By this step, you should’ve found an agent you feel confident working with and have narrowed down your search or made an offer on the home. As you work through the rest of the process of buying a house out of state, you’ll need the help of a few more people in your new area.

A buyer’s agent can make recommendations for things like a home inspector or local real estate attorney, but it’s also important to research and verify those recommendations online. Asking a relocation specialist or other people in the community for recommendations is another great way to find these kinds of professionals. Hopefully, by this part of the process, you’ve found success with steps 1 – 3 and have these resources you can turn to.

9. Familiarize Yourself With Your New State’s Real Estate Laws

You may have dreams for what you’ll do with your new property, but your new state may have other plans. All states have their own quirks when it comes to real estate law, so you’ll want to be familiar with them before purchasing a new home.

Do some research to get familiar with things like zoning laws, building codes, property lines and even fencing in your selected area. That way, you can ensure there are no surprise restrictions when you want to make changes or improvements to your new property.

Your real estate agent and real estate attorney will be good sources to start with for gathering this type of information.

10. Work With A Reputable Title Agency

When it comes to buying a house in any state, a clean title is important. This shows the seller has the right to sell the property to you, the buyer.

The title is so important that you’ll want to make sure you work with a reputable title company, which will perform the title search, survey the property and complete a legal document that states the seller has the right to sell the property.

The title company may also provide lender’s and owner’s title insurance.

The mortgage lender’s title insurance is required and protects the lender’s investment in the home should someone come along in the future and claim they own the property. An owner’s title policy protects the homeowner’s equity. Owner’s title insurance is not required but recommended.

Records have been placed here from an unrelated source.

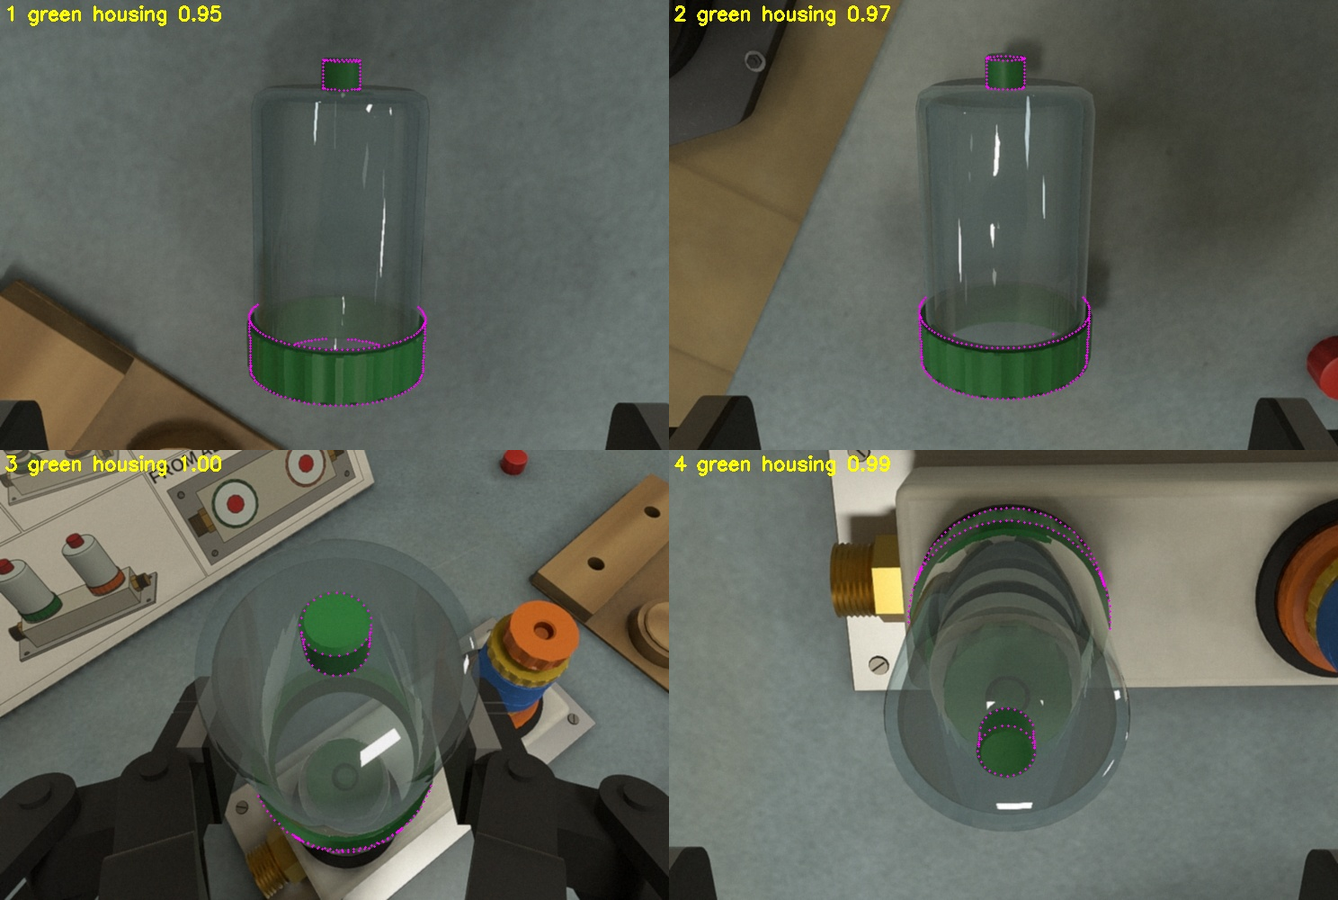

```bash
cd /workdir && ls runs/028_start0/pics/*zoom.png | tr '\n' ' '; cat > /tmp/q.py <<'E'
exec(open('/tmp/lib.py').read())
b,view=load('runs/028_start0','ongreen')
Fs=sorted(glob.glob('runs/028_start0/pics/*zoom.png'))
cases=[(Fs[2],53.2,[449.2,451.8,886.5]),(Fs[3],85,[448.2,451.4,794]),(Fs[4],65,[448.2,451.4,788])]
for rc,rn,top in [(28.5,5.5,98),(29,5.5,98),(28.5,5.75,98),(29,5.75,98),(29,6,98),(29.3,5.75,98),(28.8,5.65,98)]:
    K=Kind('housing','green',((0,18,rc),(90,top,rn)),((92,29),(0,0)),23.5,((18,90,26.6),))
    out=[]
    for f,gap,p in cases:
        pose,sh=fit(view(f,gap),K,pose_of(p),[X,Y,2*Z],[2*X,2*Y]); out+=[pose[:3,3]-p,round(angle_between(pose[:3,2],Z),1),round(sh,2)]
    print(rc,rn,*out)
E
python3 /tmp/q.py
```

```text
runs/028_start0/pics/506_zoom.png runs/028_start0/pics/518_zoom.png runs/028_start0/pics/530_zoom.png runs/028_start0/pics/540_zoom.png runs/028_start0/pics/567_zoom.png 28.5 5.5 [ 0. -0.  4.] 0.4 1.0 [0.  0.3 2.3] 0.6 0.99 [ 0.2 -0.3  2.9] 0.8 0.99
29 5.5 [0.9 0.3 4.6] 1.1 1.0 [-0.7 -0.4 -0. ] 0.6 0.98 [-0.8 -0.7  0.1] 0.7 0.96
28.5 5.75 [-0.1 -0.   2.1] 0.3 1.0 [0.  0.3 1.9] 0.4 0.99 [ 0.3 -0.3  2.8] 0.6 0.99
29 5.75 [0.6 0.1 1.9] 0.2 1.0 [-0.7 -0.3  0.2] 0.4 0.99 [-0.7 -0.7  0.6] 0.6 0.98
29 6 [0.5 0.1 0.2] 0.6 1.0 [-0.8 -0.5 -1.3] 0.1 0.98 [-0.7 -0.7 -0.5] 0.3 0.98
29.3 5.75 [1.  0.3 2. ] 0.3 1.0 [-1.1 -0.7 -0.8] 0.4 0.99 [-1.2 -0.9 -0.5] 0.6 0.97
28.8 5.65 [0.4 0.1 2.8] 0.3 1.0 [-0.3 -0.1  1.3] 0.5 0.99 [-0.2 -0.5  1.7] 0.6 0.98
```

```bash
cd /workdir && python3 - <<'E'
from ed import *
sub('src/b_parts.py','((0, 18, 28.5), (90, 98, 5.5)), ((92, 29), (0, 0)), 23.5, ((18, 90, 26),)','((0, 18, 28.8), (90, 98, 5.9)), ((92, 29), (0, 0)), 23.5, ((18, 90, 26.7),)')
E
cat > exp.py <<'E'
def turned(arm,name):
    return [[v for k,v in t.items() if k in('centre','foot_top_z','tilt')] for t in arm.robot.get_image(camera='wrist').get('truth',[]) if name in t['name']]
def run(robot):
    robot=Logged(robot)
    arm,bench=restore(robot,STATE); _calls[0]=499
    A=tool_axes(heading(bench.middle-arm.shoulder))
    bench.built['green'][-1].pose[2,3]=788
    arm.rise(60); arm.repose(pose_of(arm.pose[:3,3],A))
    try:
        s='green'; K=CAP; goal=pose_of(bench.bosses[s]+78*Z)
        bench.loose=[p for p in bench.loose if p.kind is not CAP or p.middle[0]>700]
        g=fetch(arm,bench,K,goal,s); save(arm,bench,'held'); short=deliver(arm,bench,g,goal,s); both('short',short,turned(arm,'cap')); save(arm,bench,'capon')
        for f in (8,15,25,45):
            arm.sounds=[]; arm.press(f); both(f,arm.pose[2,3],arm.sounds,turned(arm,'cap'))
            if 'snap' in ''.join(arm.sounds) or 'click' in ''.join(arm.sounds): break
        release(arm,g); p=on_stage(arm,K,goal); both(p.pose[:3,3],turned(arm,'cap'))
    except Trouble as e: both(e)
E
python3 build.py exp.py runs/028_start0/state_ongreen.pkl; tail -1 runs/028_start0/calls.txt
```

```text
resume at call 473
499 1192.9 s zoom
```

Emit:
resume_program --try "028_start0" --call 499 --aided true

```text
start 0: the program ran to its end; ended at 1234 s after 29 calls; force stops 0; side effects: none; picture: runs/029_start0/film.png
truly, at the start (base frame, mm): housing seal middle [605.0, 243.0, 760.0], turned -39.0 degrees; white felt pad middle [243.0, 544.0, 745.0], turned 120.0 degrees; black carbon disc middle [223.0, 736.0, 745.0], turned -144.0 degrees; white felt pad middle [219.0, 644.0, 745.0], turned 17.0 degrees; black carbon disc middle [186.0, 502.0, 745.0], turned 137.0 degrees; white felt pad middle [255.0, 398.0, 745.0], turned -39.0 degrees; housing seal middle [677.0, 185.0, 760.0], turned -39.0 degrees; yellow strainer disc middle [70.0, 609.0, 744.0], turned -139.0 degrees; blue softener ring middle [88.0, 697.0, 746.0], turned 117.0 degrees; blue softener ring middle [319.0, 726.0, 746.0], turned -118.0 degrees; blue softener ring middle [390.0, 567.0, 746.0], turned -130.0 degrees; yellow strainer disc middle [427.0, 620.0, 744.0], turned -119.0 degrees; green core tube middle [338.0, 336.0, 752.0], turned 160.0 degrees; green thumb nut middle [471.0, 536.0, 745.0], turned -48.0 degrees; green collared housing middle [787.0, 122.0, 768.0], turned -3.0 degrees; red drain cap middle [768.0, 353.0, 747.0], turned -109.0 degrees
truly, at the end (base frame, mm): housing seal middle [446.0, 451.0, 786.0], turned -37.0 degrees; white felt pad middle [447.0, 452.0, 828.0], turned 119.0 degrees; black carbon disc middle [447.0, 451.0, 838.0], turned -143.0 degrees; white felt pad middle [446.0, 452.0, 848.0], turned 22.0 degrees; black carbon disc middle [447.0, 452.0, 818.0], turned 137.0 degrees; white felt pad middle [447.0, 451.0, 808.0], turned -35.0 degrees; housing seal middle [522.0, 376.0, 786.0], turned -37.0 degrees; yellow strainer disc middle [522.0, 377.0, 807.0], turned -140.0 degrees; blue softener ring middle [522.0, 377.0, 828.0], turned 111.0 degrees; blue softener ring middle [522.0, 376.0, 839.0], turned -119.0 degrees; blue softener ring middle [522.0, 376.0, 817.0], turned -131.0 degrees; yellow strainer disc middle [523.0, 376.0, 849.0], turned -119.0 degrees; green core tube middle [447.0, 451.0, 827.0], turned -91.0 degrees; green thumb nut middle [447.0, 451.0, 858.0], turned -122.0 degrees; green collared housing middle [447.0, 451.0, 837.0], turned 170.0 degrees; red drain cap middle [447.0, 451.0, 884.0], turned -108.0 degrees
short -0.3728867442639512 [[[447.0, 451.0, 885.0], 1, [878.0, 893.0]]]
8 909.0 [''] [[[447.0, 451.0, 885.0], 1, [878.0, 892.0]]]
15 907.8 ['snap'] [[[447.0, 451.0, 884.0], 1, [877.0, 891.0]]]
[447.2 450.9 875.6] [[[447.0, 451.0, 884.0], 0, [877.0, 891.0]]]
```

When choosing a reputable company, shop around. Ask for recommendations, get referrals and investigate the reputation of each company.

Bonus: Take A Trip

There’s nothing that can substitute taking a trip to your new location, even with today’s technology helping close the gap between virtual and real life. If you’re able, go to the area and see for yourself what feels right.

If you’re still in the home search phase, plan to visit a number of cities within your desired commuting distance from your job. Visit the downtown area, if there is one, and walk through a few of the neighborhoods. Note what you like and don’t like about each one to help narrow your search to one area. If you have time, you may be able to attend a few walkthroughs or open houses.

If you’ve already purchased a home or had a bid accepted, take a trip down to walk through it before closing. Drive through the neighborhood, meet your neighbors and visit nearby restaurants and businesses to get a feel for what life will be like in the coming months.

The Bottom Line: Follow These Steps And You’ll Be Home Soon

Buying a house in another state may require a few extra steps and a little creativity. After all, you want to find a home you love from afar and figure out all of the logistics of your move. Technology is helpful, but nothing beats the work of friends, family, new neighbors, relocation specialists and a skilled real estate agent.